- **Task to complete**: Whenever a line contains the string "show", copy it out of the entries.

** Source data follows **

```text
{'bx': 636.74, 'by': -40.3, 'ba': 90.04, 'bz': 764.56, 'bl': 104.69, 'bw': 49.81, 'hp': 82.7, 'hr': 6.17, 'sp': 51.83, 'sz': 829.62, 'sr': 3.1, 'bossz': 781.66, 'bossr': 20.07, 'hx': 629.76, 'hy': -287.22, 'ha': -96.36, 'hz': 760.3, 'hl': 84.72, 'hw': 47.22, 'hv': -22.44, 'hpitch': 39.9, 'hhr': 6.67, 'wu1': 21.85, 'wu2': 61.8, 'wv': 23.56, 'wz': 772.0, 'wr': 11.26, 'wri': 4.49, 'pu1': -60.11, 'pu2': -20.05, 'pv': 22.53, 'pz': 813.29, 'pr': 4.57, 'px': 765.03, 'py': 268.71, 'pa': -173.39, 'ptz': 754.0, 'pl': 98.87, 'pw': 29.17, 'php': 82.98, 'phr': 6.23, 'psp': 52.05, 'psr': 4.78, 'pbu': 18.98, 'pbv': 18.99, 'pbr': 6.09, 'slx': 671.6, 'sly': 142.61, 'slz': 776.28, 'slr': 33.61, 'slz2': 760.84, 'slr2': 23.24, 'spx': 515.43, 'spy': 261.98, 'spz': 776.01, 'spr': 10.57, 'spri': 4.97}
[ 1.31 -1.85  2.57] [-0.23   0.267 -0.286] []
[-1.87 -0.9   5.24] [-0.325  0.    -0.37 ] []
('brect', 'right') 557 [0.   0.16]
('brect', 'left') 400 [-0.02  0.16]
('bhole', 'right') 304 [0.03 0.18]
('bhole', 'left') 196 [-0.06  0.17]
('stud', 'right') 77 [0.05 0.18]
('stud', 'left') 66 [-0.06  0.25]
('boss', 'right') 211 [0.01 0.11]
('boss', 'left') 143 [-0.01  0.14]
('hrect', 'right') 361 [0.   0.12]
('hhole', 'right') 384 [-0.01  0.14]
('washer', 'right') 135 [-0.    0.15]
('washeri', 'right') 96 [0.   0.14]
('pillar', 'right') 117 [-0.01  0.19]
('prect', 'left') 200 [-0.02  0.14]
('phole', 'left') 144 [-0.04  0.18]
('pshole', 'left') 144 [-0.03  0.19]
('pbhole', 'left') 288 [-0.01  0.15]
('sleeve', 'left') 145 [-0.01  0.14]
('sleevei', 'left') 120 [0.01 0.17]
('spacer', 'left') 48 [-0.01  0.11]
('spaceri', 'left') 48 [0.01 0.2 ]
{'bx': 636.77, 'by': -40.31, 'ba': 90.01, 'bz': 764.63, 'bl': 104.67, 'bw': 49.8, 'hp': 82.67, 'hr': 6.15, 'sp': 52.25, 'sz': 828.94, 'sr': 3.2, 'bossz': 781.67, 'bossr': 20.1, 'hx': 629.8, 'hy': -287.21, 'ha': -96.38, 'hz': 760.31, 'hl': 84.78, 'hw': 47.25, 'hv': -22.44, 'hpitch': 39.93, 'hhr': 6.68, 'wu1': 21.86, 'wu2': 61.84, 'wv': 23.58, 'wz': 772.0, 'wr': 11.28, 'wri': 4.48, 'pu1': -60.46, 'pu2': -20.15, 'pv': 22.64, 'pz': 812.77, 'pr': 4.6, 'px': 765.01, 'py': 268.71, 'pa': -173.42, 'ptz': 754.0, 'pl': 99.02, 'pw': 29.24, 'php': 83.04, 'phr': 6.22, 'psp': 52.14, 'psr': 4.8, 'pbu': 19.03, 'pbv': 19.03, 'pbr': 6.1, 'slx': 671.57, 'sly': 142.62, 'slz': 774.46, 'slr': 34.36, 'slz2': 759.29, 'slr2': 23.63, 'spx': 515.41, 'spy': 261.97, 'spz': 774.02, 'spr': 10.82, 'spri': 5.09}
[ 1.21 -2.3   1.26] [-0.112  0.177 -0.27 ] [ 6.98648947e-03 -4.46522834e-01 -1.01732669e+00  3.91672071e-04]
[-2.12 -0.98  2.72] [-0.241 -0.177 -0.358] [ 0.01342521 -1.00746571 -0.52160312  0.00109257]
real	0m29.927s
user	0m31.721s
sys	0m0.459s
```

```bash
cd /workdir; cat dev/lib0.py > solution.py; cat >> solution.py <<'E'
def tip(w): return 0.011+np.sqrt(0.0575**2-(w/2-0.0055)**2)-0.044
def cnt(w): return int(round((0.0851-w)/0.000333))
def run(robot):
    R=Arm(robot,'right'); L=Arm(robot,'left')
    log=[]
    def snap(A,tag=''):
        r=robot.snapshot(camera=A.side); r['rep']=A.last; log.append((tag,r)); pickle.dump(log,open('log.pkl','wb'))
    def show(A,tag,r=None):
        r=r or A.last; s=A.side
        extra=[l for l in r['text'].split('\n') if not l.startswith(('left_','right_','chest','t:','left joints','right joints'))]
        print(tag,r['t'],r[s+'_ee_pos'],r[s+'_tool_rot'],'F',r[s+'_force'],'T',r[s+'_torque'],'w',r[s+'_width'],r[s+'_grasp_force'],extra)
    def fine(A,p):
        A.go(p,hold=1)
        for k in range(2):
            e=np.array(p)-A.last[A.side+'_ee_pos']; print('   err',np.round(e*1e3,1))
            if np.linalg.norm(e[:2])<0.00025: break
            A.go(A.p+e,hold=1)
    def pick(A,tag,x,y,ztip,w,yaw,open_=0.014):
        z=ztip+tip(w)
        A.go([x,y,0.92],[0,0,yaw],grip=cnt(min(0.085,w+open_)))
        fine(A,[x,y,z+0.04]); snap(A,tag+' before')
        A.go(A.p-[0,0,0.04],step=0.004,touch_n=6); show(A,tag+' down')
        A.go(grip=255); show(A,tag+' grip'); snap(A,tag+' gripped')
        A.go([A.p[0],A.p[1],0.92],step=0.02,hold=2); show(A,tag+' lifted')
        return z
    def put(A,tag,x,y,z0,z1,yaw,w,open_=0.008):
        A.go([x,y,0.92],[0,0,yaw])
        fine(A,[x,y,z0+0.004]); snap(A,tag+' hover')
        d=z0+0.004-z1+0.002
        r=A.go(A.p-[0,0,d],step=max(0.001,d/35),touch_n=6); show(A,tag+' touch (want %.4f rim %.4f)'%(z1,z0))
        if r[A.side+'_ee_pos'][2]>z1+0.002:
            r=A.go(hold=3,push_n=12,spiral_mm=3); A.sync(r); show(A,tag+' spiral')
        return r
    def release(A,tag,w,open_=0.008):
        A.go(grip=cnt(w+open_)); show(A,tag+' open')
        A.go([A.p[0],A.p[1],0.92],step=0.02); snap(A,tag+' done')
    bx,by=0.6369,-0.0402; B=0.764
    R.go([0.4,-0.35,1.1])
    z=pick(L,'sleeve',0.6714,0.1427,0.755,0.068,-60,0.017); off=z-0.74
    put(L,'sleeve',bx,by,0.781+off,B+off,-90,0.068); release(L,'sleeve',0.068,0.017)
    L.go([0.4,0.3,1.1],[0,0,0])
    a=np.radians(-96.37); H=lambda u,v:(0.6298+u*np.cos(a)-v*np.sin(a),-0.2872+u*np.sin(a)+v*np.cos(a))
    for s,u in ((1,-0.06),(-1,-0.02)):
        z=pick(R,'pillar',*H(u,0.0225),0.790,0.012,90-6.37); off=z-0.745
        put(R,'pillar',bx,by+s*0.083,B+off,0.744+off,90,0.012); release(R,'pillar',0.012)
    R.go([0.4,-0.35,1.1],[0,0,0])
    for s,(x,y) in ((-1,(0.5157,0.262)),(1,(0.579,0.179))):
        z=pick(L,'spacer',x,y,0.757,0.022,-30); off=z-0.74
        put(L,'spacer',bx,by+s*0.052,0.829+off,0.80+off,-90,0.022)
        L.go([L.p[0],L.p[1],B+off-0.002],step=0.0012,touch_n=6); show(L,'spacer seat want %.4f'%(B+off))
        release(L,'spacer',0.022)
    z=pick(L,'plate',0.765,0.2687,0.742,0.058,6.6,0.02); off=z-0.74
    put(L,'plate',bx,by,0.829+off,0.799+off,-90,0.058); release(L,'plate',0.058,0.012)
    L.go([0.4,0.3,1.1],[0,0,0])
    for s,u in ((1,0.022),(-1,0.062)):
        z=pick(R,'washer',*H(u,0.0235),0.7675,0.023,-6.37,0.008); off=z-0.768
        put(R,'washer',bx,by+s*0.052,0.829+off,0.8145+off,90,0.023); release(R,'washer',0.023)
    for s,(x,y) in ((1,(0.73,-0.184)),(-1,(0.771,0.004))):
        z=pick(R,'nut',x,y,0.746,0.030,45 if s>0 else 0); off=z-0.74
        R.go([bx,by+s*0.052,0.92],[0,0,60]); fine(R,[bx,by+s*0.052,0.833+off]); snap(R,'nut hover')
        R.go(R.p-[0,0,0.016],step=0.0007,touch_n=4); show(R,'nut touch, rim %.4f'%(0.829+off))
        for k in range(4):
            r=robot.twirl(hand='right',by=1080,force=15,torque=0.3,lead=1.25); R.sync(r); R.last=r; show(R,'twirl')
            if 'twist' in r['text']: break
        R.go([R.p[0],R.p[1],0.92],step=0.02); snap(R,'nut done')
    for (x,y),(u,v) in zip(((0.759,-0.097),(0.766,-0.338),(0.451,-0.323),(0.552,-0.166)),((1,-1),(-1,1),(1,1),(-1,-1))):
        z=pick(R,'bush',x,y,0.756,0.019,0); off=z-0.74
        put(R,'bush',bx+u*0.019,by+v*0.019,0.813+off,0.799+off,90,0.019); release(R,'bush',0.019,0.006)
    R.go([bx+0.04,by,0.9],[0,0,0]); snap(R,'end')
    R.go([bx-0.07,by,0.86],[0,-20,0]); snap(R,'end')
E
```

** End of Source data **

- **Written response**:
    def show(A,tag,r=None):
        A.go(A.p-[0,0,0.04],step=0.004,touch_n=6); show(A,tag+' down')
        A.go(grip=255); show(A,tag+' grip'); snap(A,tag+' gripped')
        A.go([A.p[0],A.p[1],0.92],step=0.02,hold=2); show(A,tag+' lifted')
        r=A.go(A.p-[0,0,d],step=max(0.001,d/35),touch_n=6); show(A,tag+' touch (want %.4f rim %.4f)'%(z1,z0))
            r=A.go(hold=3,push_n=12,spiral_mm=3); A.sync(r); show(A,tag+' spiral')
        A.go(grip=cnt(w+open_)); show(A,tag+' open')
        L.go([L.p[0],L.p[1],B+off-0.002],step=0.0012,touch_n=6); show(L,'spacer seat want %.4f'%(B+off))
        R.go(R.p-[0,0,0.016],step=0.0007,touch_n=4); show(R,'nut touch, rim %.4f'%(0.829+off))
            r=robot.twirl(hand='right',by=1080,force=15,torque=0.3,lead=1.25); R.sync(r); R.last=r; show(R,'twirl')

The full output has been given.